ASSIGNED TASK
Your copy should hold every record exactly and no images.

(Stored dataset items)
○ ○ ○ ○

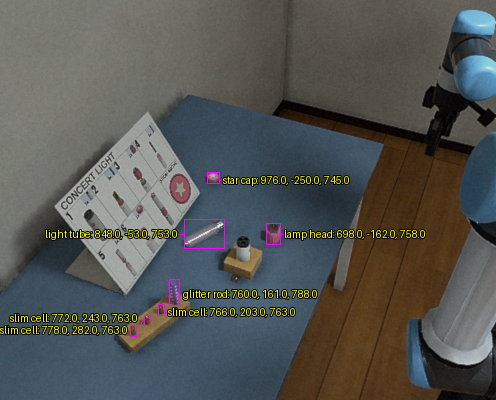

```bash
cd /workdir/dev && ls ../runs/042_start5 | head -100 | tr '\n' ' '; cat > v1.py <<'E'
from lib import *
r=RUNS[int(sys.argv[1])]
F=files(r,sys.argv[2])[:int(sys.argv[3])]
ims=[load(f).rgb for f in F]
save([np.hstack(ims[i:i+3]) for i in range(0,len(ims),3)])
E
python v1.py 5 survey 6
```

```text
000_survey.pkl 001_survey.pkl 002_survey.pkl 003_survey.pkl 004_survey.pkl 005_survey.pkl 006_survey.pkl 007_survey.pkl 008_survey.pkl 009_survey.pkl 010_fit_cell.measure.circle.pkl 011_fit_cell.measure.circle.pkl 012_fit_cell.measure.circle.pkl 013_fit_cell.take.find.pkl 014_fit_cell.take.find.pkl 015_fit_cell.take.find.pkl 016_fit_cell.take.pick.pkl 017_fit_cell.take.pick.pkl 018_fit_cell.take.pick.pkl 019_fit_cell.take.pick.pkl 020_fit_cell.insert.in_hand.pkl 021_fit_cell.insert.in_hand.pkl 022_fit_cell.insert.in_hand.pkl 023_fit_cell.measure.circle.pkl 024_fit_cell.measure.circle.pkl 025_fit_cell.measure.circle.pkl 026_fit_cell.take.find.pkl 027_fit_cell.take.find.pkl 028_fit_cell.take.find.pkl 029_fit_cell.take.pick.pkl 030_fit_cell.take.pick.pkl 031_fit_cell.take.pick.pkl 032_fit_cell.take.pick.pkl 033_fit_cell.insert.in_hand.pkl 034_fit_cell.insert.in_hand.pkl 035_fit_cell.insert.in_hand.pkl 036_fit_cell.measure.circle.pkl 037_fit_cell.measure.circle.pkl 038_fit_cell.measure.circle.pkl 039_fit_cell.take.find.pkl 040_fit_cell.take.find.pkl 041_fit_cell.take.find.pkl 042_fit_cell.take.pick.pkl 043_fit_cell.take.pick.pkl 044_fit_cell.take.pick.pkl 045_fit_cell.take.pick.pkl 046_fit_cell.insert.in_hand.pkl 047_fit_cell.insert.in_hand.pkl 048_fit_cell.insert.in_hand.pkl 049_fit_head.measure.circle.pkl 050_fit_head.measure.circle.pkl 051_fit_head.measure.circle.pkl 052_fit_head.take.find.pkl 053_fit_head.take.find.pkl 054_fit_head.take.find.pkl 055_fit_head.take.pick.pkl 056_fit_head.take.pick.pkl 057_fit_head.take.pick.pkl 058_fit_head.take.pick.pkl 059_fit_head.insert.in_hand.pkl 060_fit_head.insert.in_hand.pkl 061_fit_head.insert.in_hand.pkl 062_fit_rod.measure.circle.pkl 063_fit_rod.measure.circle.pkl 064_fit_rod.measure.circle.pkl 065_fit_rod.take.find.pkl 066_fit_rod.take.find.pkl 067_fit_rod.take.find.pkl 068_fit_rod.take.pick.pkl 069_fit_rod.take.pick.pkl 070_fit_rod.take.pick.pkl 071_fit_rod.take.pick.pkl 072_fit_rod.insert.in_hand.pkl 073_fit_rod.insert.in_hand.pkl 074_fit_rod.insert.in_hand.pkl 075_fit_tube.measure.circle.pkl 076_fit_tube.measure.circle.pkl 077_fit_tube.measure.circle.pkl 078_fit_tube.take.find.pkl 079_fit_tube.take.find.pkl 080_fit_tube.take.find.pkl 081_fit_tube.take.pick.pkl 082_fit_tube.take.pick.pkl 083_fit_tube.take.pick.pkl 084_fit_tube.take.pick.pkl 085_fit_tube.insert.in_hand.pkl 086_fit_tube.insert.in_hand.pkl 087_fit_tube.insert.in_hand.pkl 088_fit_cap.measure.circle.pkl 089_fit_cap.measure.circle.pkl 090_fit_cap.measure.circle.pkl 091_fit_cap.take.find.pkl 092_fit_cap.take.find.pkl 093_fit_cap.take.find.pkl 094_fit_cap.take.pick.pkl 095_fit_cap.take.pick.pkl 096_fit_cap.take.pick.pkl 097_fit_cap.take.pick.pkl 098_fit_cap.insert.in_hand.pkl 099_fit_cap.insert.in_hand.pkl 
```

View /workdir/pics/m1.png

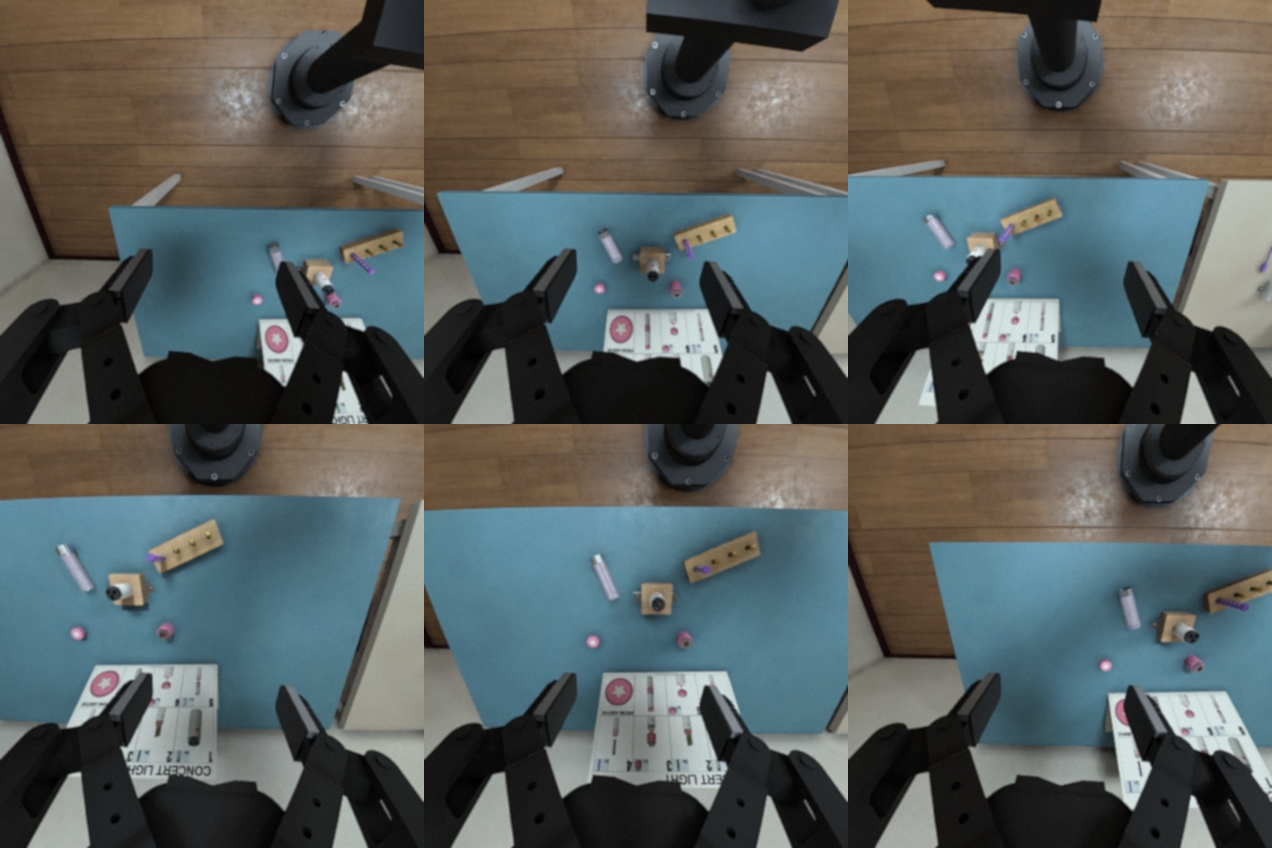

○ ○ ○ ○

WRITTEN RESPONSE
```bash
cd /workdir/dev && ls ../runs/042_start5 | head -100 | tr '\n' ' '; cat > v1.py <<'E'
from lib import *
r=RUNS[int(sys.argv[1])]
F=files(r,sys.argv[2])[:int(sys.argv[3])]
ims=[load(f).rgb for f in F]
save([np.hstack(ims[i:i+3]) for i in range(0,len(ims),3)])
E
python v1.py 5 survey 6
```

```text
000_survey.pkl 001_survey.pkl 002_survey.pkl 003_survey.pkl 004_survey.pkl 005_survey.pkl 006_survey.pkl 007_survey.pkl 008_survey.pkl 009_survey.pkl 010_fit_cell.measure.circle.pkl 011_fit_cell.measure.circle.pkl 012_fit_cell.measure.circle.pkl 013_fit_cell.take.find.pkl 014_fit_cell.take.find.pkl 015_fit_cell.take.find.pkl 016_fit_cell.take.pick.pkl 017_fit_cell.take.pick.pkl 018_fit_cell.take.pick.pkl 019_fit_cell.take.pick.pkl 020_fit_cell.insert.in_hand.pkl 021_fit_cell.insert.in_hand.pkl 022_fit_cell.insert.in_hand.pkl 023_fit_cell.measure.circle.pkl 024_fit_cell.measure.circle.pkl 025_fit_cell.measure.circle.pkl 026_fit_cell.take.find.pkl 027_fit_cell.take.find.pkl 028_fit_cell.take.find.pkl 029_fit_cell.take.pick.pkl 030_fit_cell.take.pick.pkl 031_fit_cell.take.pick.pkl 032_fit_cell.take.pick.pkl 033_fit_cell.insert.in_hand.pkl 034_fit_cell.insert.in_hand.pkl 035_fit_cell.insert.in_hand.pkl 036_fit_cell.measure.circle.pkl 037_fit_cell.measure.circle.pkl 038_fit_cell.measure.circle.pkl 039_fit_cell.take.find.pkl 040_fit_cell.take.find.pkl 041_fit_cell.take.find.pkl 042_fit_cell.take.pick.pkl 043_fit_cell.take.pick.pkl 044_fit_cell.take.pick.pkl 045_fit_cell.take.pick.pkl 046_fit_cell.insert.in_hand.pkl 047_fit_cell.insert.in_hand.pkl 048_fit_cell.insert.in_hand.pkl 049_fit_head.measure.circle.pkl 050_fit_head.measure.circle.pkl 051_fit_head.measure.circle.pkl 052_fit_head.take.find.pkl 053_fit_head.take.find.pkl 054_fit_head.take.find.pkl 055_fit_head.take.pick.pkl 056_fit_head.take.pick.pkl 057_fit_head.take.pick.pkl 058_fit_head.take.pick.pkl 059_fit_head.insert.in_hand.pkl 060_fit_head.insert.in_hand.pkl 061_fit_head.insert.in_hand.pkl 062_fit_rod.measure.circle.pkl 063_fit_rod.measure.circle.pkl 064_fit_rod.measure.circle.pkl 065_fit_rod.take.find.pkl 066_fit_rod.take.find.pkl 067_fit_rod.take.find.pkl 068_fit_rod.take.pick.pkl 069_fit_rod.take.pick.pkl 070_fit_rod.take.pick.pkl 071_fit_rod.take.pick.pkl 072_fit_rod.insert.in_hand.pkl 073_fit_rod.insert.in_hand.pkl 074_fit_rod.insert.in_hand.pkl 075_fit_tube.measure.circle.pkl 076_fit_tube.measure.circle.pkl 077_fit_tube.measure.circle.pkl 078_fit_tube.take.find.pkl 079_fit_tube.take.find.pkl 080_fit_tube.take.find.pkl 081_fit_tube.take.pick.pkl 082_fit_tube.take.pick.pkl 083_fit_tube.take.pick.pkl 084_fit_tube.take.pick.pkl 085_fit_tube.insert.in_hand.pkl 086_fit_tube.insert.in_hand.pkl 087_fit_tube.insert.in_hand.pkl 088_fit_cap.measure.circle.pkl 089_fit_cap.measure.circle.pkl 090_fit_cap.measure.circle.pkl 091_fit_cap.take.find.pkl 092_fit_cap.take.find.pkl 093_fit_cap.take.find.pkl 094_fit_cap.take.pick.pkl 095_fit_cap.take.pick.pkl 096_fit_cap.take.pick.pkl 097_fit_cap.take.pick.pkl 098_fit_cap.insert.in_hand.pkl 099_fit_cap.insert.in_hand.pkl 
```

View /workdir/pics/m1.png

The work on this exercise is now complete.